Os endocrinologistas também ressaltam que esses medicamentos são recomendados e aprovados para uso contínuo, já que a obesidade é considerada uma doença crônica, como hipertensão e diabetes.
— Se parar a medicação, a pessoa vai recuperar o peso. É um tratamento contínuo, assim como a dieta e a prática de atividade física. Utilizar esses remédios por períodos específicos apenas para fins estéticos não é correto — enfatiza Gerchman.
O grande problema dessas drogas, segundo os especialistas, é o alto custo. Elas são mais caras do que a Sibutramina e o Olistrat, por exemplo, o que dificulta o acesso. Outro complicador é que nenhum desses medicamentos está disponível pelo Sistema Único de Saúde (SUS) .
— Não temos portaria para tratamento farmacológico da obesidade pelo SUS, então não temos nenhum medicamento disponível. Os mais novos têm um custo mais elevado, então têm limitações grandes de acesso. O paciente com obesidade tem uma jornada sofrida, porque não tem tratamento disponível no SUS — lamenta a endocrinologista da Santa Casa.
Gerchman acrescenta que, no Brasil, agências regulatórias analisam a incorporação de novas tecnologias no SUS — ou seja, empresas enviam propostas e o governo avalia, o que pode ser demorado:
— Acho que o processo para liberação de alguma medicação para obesidade pelo SUS deve demorar ainda. É mais difícil que o governo aprove um medicamento que não tem redução de mortalidade comprovada, porque tem que gerenciar o custo, que beira os bilhões de reais. São valores altos e uma boa parcela da população precisaria desse acesso, já que, dos 57% de brasileiros com excesso de peso, 20% já têm obesidade.
Há na justiça brasileira uma discussão sobre a quebra de patente da Semaglutida. Caso isso ocorra, a partir de 2026, diferentes empresas no Brasil poderão produzir medicamentos com o composto, como o Wegovy. O diretor da Abeso comenta que isso vai baratear o custo da droga.
Não temos portaria de tratamento da obesidade pelo SUS, então não temos nenhum medicamento disponível. Os mais novos têm um custo mais elevado, então têm limitações grandes de acesso.
CAROLINA LEÃES RECH
ENDOCRINOLOGISTA
Problema complexo
A obesidade é classificada como uma doença multifatorial.

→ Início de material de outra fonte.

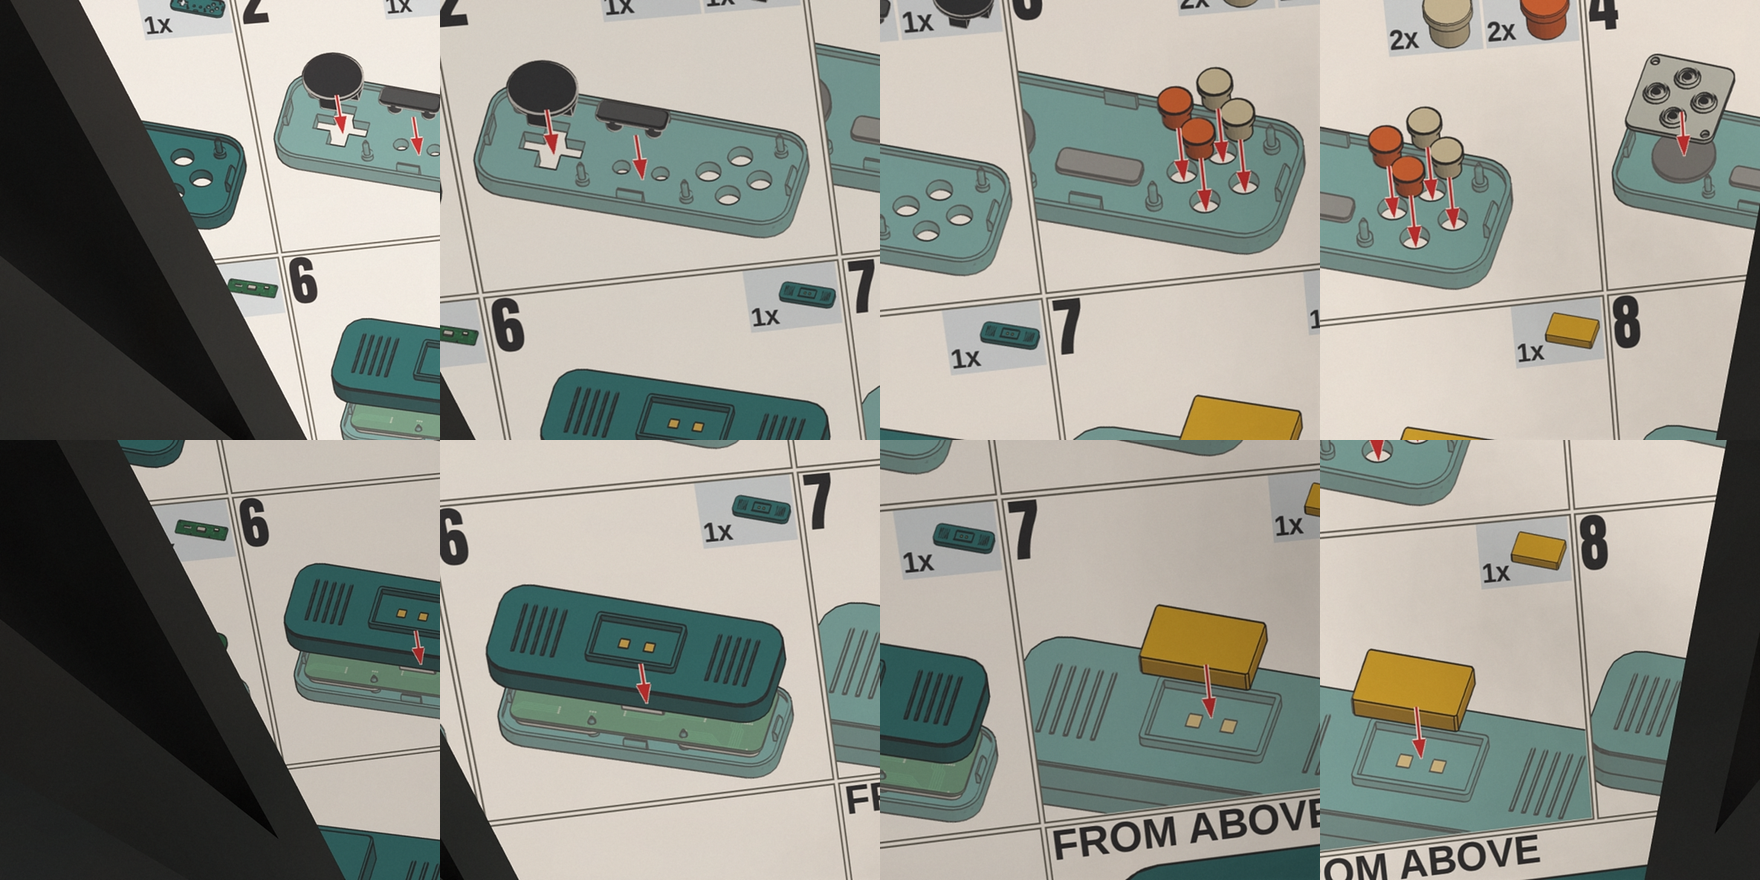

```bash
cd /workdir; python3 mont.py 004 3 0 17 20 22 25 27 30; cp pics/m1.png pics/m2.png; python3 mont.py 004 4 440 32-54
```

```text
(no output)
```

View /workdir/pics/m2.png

Uma pesquisa realizada pela Fundação Getúlio Vargas (FGV), que utilizou dados da Pesquisa Nacional em Saúde e da Pesquisa de Orçamentos Familiares, ambas do Instituto Brasileiro de Geografia e Estatística (IBGE), indica que idade, condições socioeconômicas e falta de atividade física são os principais fatores associados à prevalência da doença no Brasil. Caso permaneça com a taxa de crescimento atual, a obesidade deve atingir 24,5% da população brasileira em 2030, aponta a projeção dos pesquisadores.
Para saber se um paciente tem a doença, os médicos utilizam como referência o chamado índice de massa corpórea (IMC). De forma geral, o cálculo divide o peso da pessoa pela altura ao quadrado. Considera-se obesidade quando o IMC é igual ou maior que 30 e, quanto mais elevado for esse índice, maior a probabilidade de aparecerem outras doenças, que são as comorbidades.

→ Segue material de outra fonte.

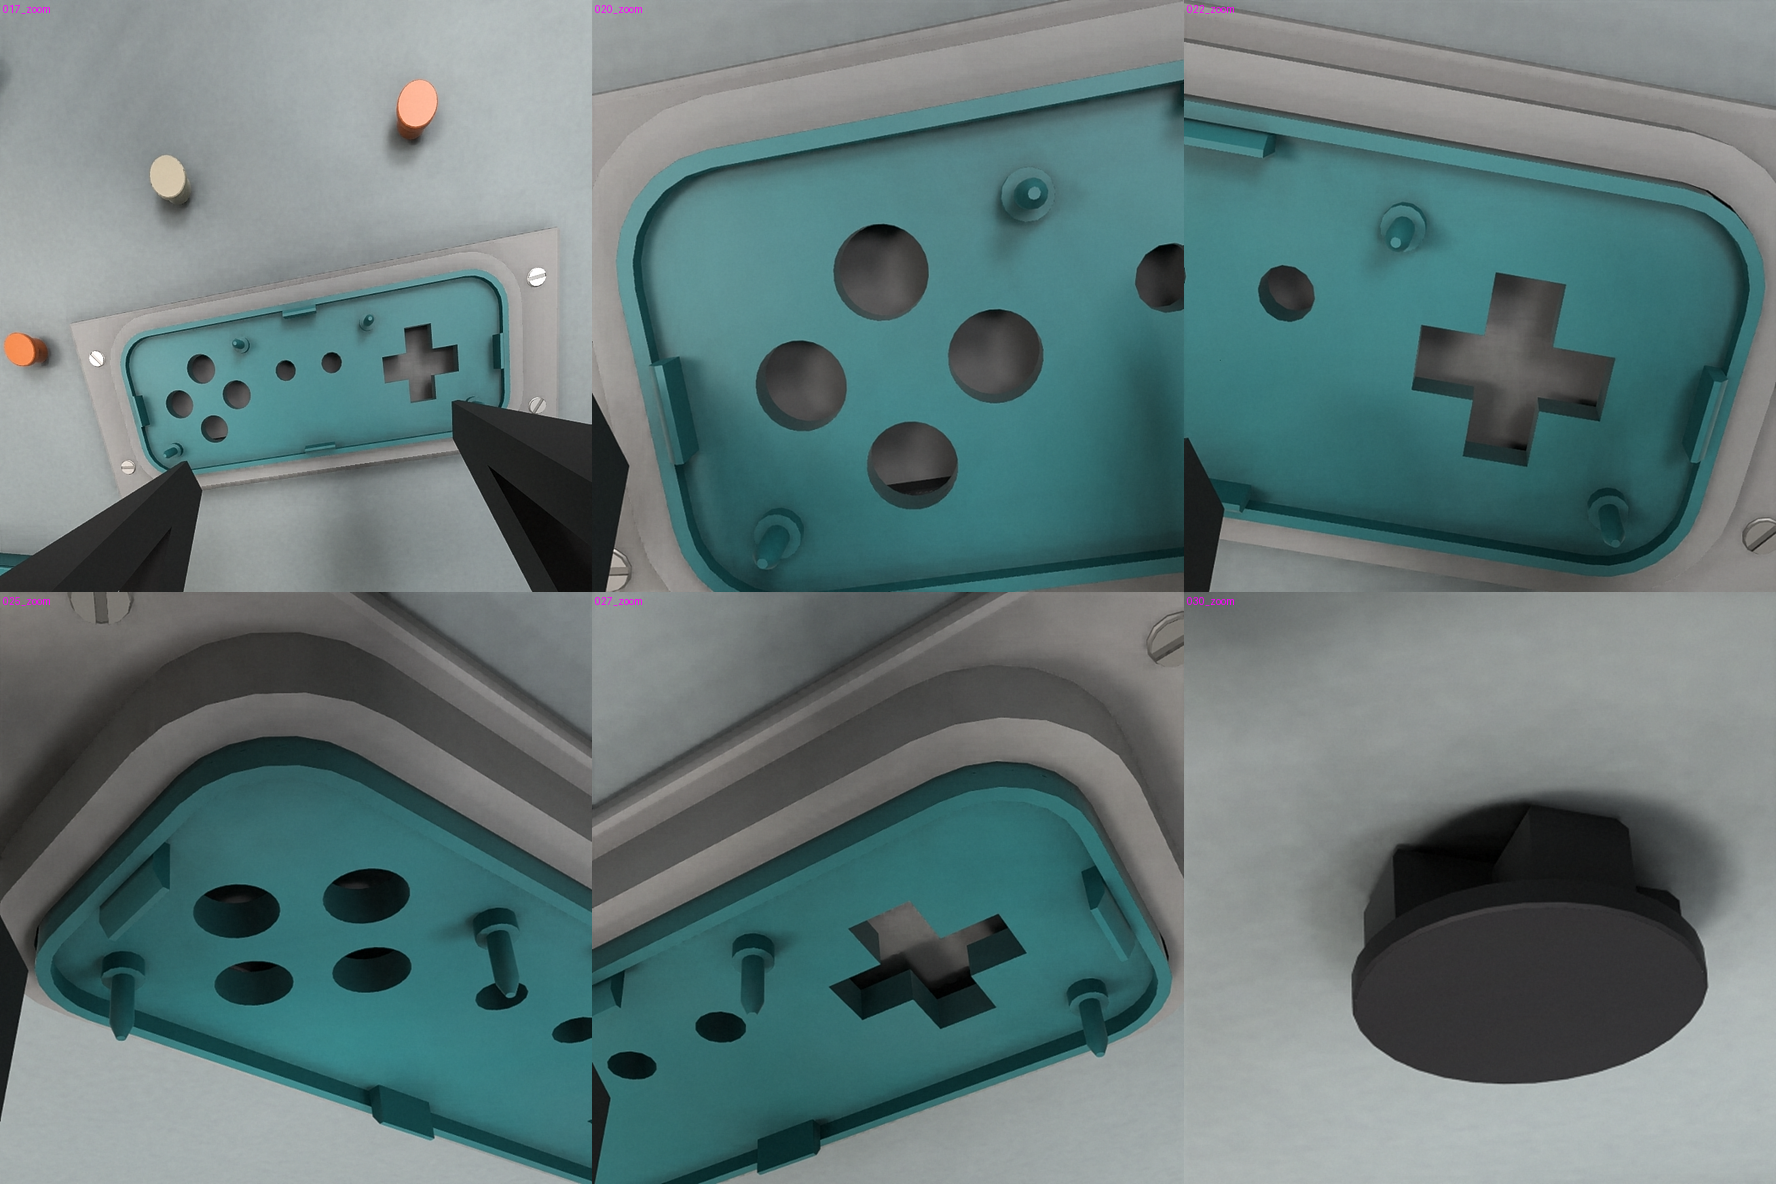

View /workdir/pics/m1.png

Conforme o estudo da FGV, obesos têm mais chances de desenvolverem hipertensão (41,5%), diabetes (13,4%) e colesterol alto (21,7%). Gerchman lembra que a obesidade causa outras complicações, como distúrbios do sono, depressão, ansiedade e infiltração gordurosa no fígado, além de estar associada a diferentes tipos de câncer. Por isso, destaca a importância de sempre existir uma avaliação clínica para descartar causas secundárias da doença.

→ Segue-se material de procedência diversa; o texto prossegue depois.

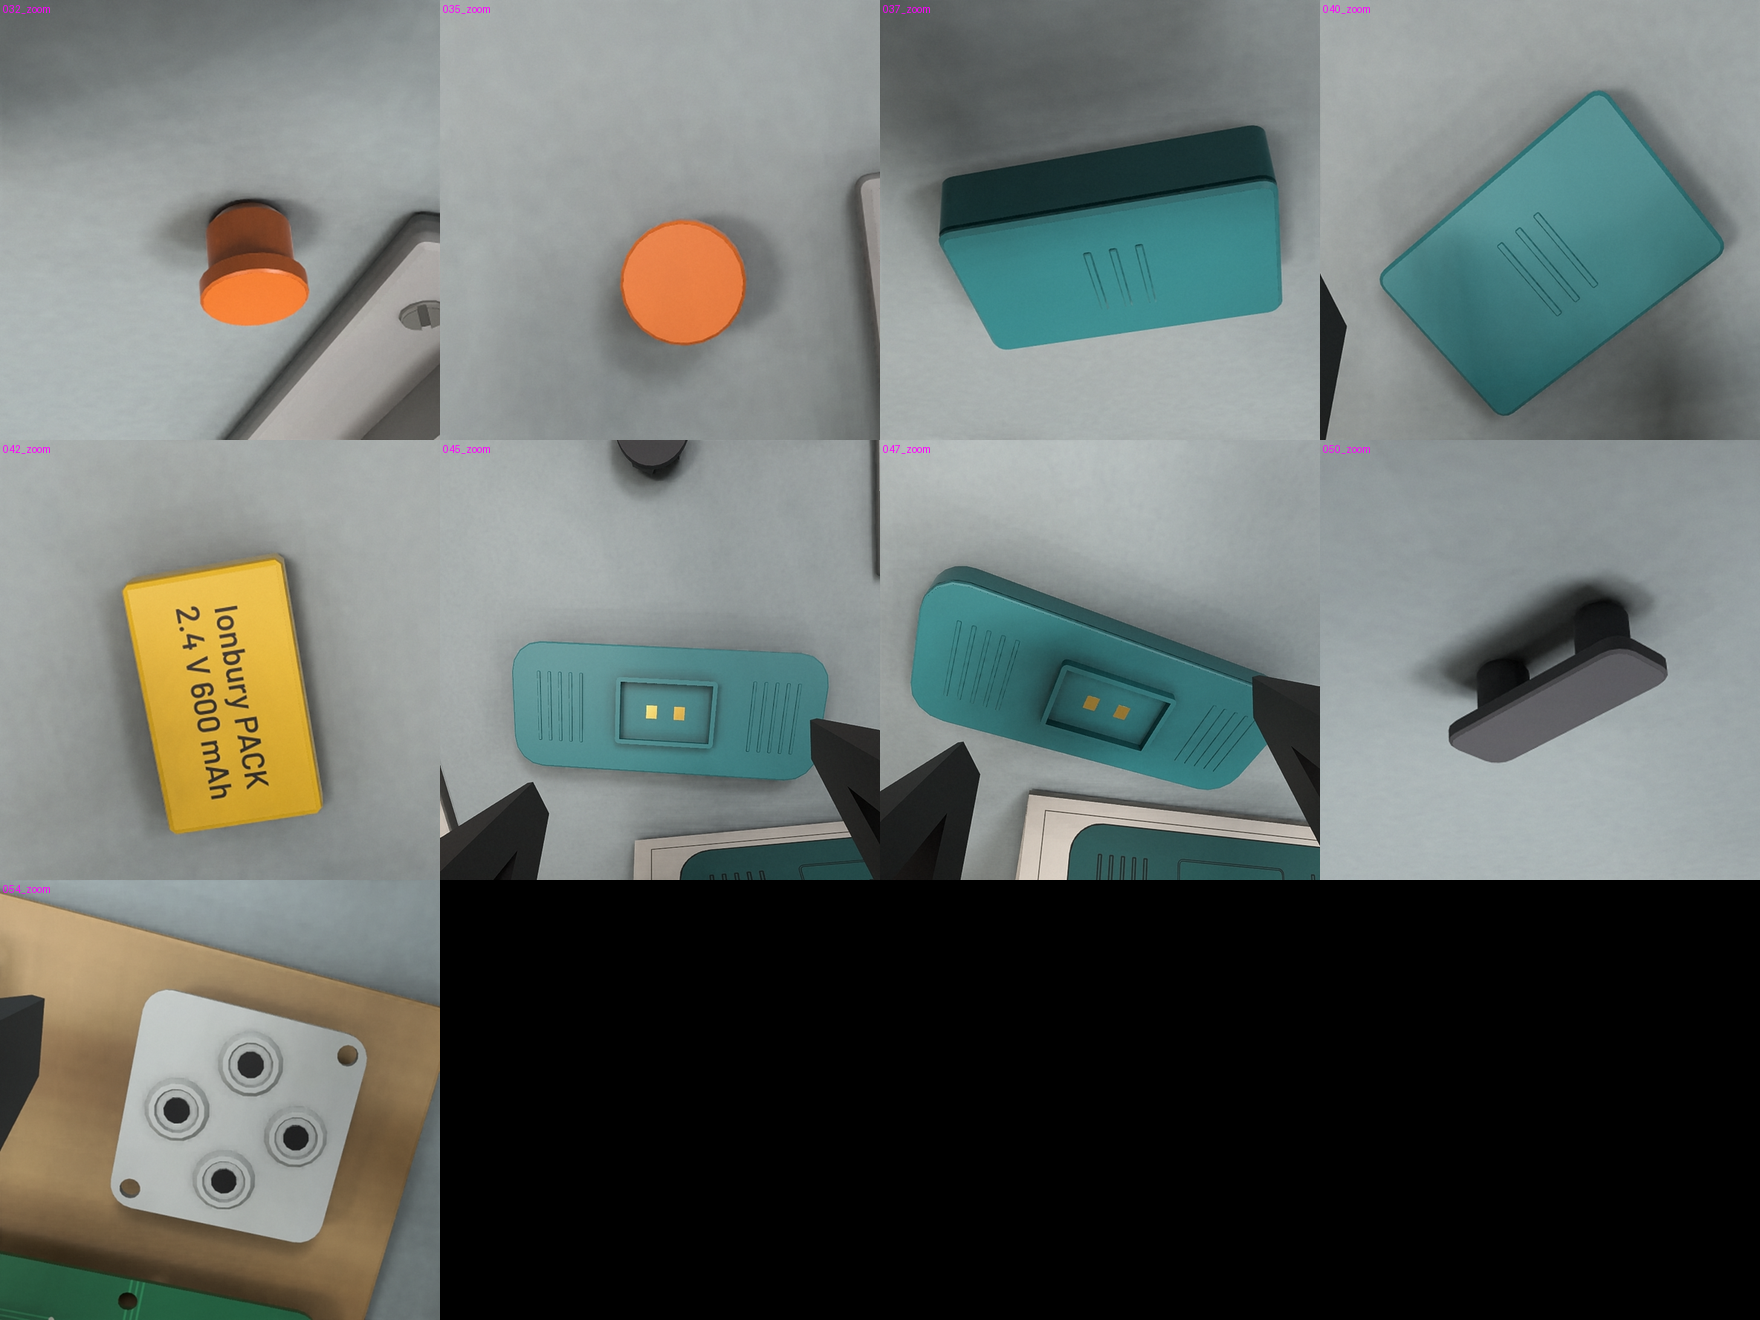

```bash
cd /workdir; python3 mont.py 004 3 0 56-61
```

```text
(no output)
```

— O paciente com obesidade naturalmente procura ajuda de um profissional para reduzir o peso, mas não sabe que precisa passar por essas fases do processo avaliativo. Quando a pessoa é avaliada, se faz uma investigação metabólica e cardiovascular para descartar outras causas e definir uma estratégia de tratamento. O principal é obter saúde, em primeiro lugar, melhorar a qualidade de vida, e, em segundo, reduzir o peso. É uma doença que mata muita gente por outros problemas de saúde — alerta o especialista.